В соседнем кабинете в это время происходил разговор, последствия которого сильно удивили ее уже через два часа.
– Иван, – сказал по телефону хозяин этого кабинета, – у меня для тебя неприятные новости. Полиция Марбеллы прислала запрос на главврача клиники фонда. Они что-то на него нашли, он теперь подозреваемый. Поскольку главврач – ты, я решил тебя по старой дружбе предупредить.
– Пожалуй, я подъеду, – после паузы сказал Турчанинов. – Надо кое-что выяснить.

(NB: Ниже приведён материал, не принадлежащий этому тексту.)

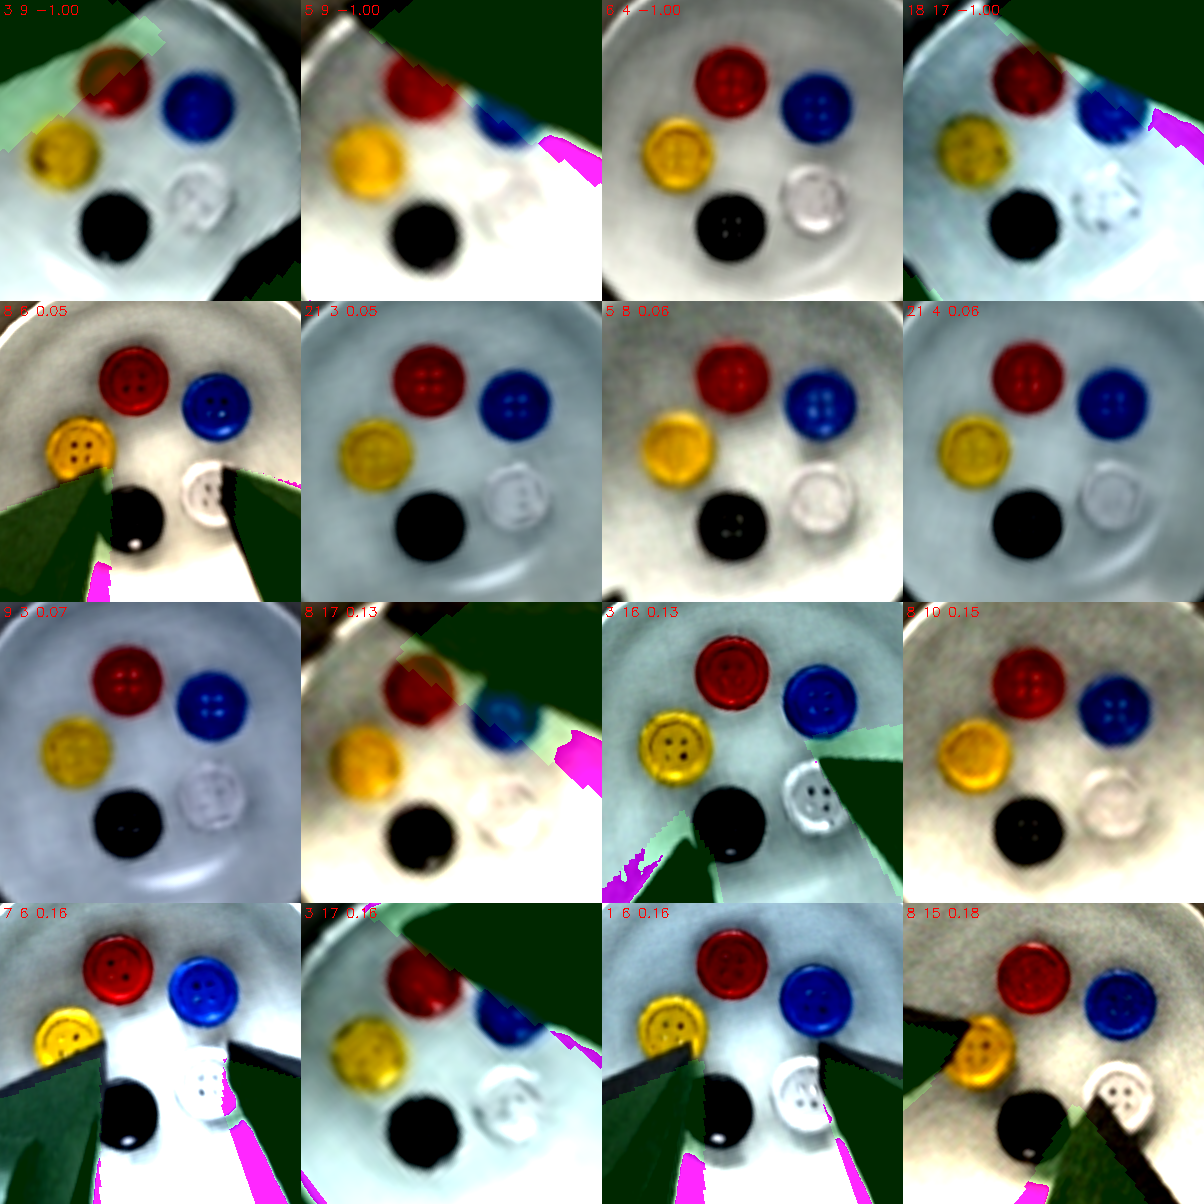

Когда через два часа Марина выходила из здания управления, она увидела через дорогу Турчанинова, закрывавшего дверцу своих «Жигулей». Кажется, он ее не заметил – она быстро встала за кустами. Вполне возможно, его вызвали, потому что… Но он не пошел к бюро пропусков, он протянул милиционеру какие-то корочки.
«Странно», – тихо сказала она вслух. Потом поразмышляла немного и набрала телефон фондовского адвоката Крючкова.
– Извините, что беспокою… Вы ведь ведете все наши дела. Вы не знаете: когда Турчанинов устраивался на работу, он представлял какие-нибудь документы? Паспорт, например?
– Вы нас обижаете, Марина Михайловна. Пока вы лежали в клинике, там было режимное предприятие. Как же без паспорта? Конечно, представлял.
Следующий звонок был следователю, от которого она только что вышла.
– Вам не знакома такая фамилия – Турчанинов? – спросила Марина.
Следователь отчего-то замешкался.
– Вы… его… знаете? – От волнения она с трудом подбирала слова.
– Это бывший следователь, очень известный, хороший… Он давно уволился, – промямлил тот. – А зачем вам это? Это-то уж вовсе ни при чем!
– Что – ни при чем?!
– Ну, этот судебный процесс над вашим отцом… Все давно закончено! Михаил Александрович расстроился бы, если бы узнал, что вы этим интересуетесь. Право слово, хватит вам и того, что вы сегодня узнали!
– Почему этот следователь уволился?!
– Ну, дело-то развалили, а он ему столько лет отдал… Может, боялся за свою жизнь… Марина Михайловна, я не могу по этому телефону говорить такие вещи. И вообще, это не мое дело. Извините, у меня допрос.
– В библиотеку фонда! – разъяренно сказала она шоферу и так хлопнула дверью, что со стекла свалилась присоска ароматизатора.
17
Огромный, метров в двести, холл был весь отделан мрамором. По полу расходилась кругами геометрическая мозаика блеклых тонов, а вдоль стен стояло несколько скульптур и похожих на лохани чугунных скамеек. Они были с подушками, но без спинок – с одними подлокотниками.